Melnick predicts that offshoring will become the dominant trend in the games industry and he has expanded his own staff in preparation for that.

"I see our industry looking a lot more like the animation industry in a few years," he notes, "meaning that most of the work will be done in lower-cost markets with just the high-level project management done here. I believe that will be good for the industry overall and, frankly, the only way it can continue to grow."

At the International Game Developers Association, executive director Jason Della Rocca speaks of the "protectionist sentiment" in the U.S. game development community regarding offshoring and what it could mean to job opportunities.

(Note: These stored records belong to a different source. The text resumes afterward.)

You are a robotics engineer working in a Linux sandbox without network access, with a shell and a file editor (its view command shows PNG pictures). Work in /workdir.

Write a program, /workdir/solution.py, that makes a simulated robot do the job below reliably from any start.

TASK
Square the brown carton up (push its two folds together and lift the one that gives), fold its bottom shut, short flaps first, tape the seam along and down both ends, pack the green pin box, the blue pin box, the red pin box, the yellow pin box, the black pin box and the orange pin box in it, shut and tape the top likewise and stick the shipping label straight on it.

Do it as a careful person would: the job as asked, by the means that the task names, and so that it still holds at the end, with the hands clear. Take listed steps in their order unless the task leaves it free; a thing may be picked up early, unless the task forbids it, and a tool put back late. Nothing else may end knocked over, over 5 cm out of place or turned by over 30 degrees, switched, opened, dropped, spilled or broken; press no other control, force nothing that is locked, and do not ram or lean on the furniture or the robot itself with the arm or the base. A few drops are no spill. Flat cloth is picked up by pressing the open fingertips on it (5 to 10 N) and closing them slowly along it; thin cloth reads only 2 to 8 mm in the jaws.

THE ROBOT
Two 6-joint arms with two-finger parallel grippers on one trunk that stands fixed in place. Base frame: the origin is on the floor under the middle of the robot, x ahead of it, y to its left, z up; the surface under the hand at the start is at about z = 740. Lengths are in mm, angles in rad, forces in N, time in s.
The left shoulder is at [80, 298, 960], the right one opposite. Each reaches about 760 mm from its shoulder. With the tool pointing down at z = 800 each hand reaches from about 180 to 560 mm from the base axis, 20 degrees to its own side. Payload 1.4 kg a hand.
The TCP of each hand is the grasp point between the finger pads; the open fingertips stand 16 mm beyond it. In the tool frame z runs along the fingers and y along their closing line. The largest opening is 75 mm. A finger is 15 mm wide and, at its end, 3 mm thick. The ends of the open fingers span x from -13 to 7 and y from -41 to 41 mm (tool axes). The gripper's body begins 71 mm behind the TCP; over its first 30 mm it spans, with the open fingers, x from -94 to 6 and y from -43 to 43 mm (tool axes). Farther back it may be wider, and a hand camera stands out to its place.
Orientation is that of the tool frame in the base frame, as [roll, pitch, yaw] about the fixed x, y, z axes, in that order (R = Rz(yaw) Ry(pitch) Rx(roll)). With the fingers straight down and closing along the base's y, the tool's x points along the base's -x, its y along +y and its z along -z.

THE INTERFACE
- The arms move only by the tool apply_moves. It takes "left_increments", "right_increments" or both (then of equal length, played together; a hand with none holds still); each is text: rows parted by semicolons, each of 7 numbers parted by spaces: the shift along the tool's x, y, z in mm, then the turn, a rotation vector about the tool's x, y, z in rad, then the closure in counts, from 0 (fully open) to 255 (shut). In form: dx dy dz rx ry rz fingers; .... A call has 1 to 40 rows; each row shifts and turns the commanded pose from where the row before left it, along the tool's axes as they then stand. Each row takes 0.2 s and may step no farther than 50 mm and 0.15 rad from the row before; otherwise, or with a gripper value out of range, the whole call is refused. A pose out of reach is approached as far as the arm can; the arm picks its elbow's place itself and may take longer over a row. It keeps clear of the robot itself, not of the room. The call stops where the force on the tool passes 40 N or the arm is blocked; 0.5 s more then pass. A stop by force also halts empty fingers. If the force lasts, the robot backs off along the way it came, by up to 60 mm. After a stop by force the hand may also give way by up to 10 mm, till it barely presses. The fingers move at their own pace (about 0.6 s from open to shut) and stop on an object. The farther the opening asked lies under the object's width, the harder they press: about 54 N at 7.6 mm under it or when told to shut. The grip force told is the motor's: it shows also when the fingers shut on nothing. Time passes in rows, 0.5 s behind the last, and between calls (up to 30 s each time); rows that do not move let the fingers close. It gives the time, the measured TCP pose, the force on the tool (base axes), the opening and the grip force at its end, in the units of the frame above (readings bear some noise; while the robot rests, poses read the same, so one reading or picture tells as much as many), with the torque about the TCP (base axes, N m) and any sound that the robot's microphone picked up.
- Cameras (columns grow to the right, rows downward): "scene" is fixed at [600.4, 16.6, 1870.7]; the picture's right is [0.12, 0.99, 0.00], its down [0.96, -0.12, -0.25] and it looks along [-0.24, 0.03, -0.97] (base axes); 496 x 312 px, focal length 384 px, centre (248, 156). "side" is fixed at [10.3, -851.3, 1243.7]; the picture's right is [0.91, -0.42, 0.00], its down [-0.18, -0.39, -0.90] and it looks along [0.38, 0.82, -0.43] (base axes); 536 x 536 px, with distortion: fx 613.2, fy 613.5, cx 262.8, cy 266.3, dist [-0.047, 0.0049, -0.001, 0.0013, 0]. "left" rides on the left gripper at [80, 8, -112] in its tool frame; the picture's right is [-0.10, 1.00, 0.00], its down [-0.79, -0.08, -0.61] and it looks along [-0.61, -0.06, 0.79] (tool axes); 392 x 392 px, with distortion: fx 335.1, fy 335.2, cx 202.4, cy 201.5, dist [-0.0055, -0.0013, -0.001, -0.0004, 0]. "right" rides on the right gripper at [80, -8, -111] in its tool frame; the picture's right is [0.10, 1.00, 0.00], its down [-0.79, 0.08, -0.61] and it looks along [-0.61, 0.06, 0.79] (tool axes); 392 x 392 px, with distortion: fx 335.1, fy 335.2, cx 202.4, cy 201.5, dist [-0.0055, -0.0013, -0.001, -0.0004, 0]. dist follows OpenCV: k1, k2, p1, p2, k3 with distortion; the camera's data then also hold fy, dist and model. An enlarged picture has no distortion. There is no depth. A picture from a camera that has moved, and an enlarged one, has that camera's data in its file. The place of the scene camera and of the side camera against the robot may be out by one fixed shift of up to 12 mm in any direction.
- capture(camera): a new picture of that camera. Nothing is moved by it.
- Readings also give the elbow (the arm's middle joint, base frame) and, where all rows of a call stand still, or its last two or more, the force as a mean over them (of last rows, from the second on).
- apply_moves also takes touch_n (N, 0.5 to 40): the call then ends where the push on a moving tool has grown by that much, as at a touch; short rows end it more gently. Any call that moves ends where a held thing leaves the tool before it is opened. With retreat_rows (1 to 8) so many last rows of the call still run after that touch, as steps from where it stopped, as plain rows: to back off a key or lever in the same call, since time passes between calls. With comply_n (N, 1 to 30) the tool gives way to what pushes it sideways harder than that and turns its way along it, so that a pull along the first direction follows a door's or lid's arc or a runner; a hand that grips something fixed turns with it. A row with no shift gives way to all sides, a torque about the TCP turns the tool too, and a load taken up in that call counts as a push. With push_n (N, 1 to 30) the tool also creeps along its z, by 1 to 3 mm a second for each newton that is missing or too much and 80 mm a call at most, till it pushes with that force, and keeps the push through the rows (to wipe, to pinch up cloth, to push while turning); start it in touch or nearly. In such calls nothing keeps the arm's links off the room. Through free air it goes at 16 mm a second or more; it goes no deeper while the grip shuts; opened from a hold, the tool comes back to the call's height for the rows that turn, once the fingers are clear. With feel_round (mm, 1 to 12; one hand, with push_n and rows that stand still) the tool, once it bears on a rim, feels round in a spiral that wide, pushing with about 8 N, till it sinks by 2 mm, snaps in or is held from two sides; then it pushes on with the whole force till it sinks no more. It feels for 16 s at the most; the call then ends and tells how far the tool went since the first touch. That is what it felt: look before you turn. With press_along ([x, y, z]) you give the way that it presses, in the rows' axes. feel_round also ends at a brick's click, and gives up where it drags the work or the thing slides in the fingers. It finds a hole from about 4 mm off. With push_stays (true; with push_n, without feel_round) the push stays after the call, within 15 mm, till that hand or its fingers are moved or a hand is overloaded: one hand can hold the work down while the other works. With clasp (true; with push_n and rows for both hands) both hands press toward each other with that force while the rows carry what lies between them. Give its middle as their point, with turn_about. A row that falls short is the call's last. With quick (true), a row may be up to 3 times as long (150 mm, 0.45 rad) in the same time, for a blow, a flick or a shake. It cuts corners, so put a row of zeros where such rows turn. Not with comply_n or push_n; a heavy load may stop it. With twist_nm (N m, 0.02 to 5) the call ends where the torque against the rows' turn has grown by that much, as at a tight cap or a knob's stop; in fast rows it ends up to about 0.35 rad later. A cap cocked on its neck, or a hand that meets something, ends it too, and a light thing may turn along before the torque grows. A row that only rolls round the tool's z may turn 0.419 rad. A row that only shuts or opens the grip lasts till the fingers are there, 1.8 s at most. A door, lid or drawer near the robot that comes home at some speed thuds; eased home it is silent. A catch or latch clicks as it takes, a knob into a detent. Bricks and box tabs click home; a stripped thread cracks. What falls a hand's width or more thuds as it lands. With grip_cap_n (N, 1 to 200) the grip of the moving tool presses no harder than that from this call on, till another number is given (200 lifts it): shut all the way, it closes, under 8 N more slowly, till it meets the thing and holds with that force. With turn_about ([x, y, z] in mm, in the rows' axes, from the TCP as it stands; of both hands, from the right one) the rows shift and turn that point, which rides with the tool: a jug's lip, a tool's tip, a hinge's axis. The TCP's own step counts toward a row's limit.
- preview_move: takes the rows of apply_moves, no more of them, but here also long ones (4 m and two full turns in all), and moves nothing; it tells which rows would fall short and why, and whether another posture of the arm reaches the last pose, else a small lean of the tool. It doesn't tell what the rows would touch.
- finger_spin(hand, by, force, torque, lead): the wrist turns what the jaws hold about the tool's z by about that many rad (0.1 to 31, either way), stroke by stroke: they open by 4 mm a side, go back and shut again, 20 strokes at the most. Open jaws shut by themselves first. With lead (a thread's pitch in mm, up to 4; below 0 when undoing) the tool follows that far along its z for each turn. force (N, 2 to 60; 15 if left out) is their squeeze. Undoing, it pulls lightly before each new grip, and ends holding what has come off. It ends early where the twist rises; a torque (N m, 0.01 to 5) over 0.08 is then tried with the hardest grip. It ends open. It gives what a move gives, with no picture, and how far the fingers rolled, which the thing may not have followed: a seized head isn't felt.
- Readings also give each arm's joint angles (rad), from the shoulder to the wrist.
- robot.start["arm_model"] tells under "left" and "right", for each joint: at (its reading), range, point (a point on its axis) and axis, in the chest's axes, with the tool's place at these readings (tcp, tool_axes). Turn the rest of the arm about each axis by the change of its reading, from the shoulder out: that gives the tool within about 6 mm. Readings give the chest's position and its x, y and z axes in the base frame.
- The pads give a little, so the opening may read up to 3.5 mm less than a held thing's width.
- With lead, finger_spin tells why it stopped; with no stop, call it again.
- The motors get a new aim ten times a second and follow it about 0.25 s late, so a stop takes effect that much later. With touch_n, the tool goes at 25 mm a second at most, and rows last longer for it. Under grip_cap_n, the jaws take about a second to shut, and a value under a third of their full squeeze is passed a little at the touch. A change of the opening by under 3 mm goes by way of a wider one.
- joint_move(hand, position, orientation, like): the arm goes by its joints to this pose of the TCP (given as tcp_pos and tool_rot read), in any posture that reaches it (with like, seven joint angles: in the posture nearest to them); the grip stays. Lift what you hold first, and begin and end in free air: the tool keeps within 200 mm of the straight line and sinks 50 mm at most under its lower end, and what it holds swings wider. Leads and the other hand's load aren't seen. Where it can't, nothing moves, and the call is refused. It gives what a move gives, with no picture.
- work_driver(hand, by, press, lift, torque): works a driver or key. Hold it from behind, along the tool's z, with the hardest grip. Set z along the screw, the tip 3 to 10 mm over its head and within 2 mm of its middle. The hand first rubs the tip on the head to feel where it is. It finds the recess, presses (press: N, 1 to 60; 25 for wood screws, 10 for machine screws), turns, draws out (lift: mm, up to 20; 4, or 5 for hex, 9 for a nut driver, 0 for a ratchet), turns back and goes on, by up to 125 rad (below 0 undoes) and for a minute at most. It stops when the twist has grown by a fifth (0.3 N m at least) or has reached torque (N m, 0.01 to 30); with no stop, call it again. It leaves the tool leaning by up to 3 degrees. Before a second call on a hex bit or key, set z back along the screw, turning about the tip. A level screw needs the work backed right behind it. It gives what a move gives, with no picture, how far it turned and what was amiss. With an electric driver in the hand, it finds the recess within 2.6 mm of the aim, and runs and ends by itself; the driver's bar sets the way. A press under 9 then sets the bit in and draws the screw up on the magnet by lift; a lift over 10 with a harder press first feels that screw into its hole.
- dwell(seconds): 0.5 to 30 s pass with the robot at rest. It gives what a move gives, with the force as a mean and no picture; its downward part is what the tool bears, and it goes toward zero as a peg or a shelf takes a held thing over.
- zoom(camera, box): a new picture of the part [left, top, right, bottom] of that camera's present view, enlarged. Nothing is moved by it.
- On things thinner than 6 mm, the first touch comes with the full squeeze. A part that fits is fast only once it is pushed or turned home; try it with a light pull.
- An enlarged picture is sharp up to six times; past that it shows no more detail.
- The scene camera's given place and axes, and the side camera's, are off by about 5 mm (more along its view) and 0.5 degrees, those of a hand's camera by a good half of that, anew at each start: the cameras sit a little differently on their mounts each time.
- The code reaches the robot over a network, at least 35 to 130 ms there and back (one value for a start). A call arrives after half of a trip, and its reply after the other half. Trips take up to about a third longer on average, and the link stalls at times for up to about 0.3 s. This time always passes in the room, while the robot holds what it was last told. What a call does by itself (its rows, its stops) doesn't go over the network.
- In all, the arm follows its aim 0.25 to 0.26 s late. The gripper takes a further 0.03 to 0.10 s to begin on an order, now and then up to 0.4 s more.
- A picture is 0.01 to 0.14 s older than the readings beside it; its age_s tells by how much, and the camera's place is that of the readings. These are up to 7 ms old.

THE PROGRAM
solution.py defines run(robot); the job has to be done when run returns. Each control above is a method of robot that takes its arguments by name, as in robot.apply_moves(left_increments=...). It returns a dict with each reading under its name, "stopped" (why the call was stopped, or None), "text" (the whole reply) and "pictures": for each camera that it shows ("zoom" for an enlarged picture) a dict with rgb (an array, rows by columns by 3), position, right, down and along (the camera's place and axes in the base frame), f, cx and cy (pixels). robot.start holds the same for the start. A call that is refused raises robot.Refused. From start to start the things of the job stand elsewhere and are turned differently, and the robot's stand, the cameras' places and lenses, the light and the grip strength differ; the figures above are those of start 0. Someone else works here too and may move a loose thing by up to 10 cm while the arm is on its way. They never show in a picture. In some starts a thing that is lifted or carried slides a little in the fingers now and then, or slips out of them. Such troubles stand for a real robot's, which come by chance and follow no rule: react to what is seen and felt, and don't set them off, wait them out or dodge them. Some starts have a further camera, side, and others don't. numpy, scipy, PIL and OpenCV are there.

But, he adds, it's not an issue for the IGDA, which is an international organization.

"We're all over the world," he says. "So if someone is making games in the U.S. -- or in India -- we're happy. If others aren't happy, there's not much we can do about it other than to try and quantify the issue, to find out how many people are actually doing offshoring, and to determine whether jobs are being lost because of it. There aren't a lot of good numbers around. And, frankly, I don't believe offshoring eliminates jobs. More often, it's the result of too much work at a developer. As the manager, I might send out the easy stuff to do because I need my people to worry about the more important things."

Della Rocca agrees that offshoring may be the solution to some current developer staffing challenges.

"Every studio in the U.S. -- especially those that intend to build next-gen games -- has openings for programmers and artists and producers and designers. And there just aren't enough talented people to fill them," he maintains. "Next-gen may require triple the manpower, but that doesn't mean developers are getting triple the budget, and so they need to do a better job of managing that budget. Does that mean the industry may be forced to offshore? Maybe."

Over there, over here?

In a unique potential twist to the practice of offshoring, if Roger Green's plans come to fruition, there will be a "Code Boat" just off the coast of Los Angeles, where offshoring can take place -- just a lot closer to home. Green is the COO of SeaCode, a San Diego-based venture that plans to employ software developers for 24-hour, two-shift workdays. The benefits to clients, says Green, are the low cost of distant-shore offshoring, and the ease and reliability of a nearby American company. Plus, he adds, the protection of U.S. intellectual property laws.

"The stories of theft of code in India and other third-world countries abound, so this is no small thing," says Green.

His plan is to hire developers outside the U.S. -- especially in India, China and Russia -- who would be paid considerably less than their counterparts on the U.S. mainland. Cook believes he will be able to skirt US H-1B visa regulations (which cover skilled immigrant workers such as programmers) by categorizing the hires as "seamen."

He notes that he's gotten "definite interest" from videogame companies that are already outsourcing to foreign countries and want to bring the work back closer to home.

"That's because they've begun to discover that the savings of distant shore outsourcing are often erased by the 'gotchas' of trying to manage complex, rapidly changing projects across huge distances, dealing with foreign languages and cultures, the risks of travel, and communication problems," he says. "Game companies are particularly rattled by the spectre of unplanned delays and late delivery of product to a market that demands on-time product availability."

Green is performing due diligence on the ship he wants to purchase and, if everything is shipshape, he hopes to have a team of developers all aboard and setting sail by the first quarter of 2006.

Paul "The Game Master" Hyman was the editor-in-chief of CMP Media's GamePower. He's covered the games industry for over a dozen years. His columns for The Reporter run exclusively on the Web site.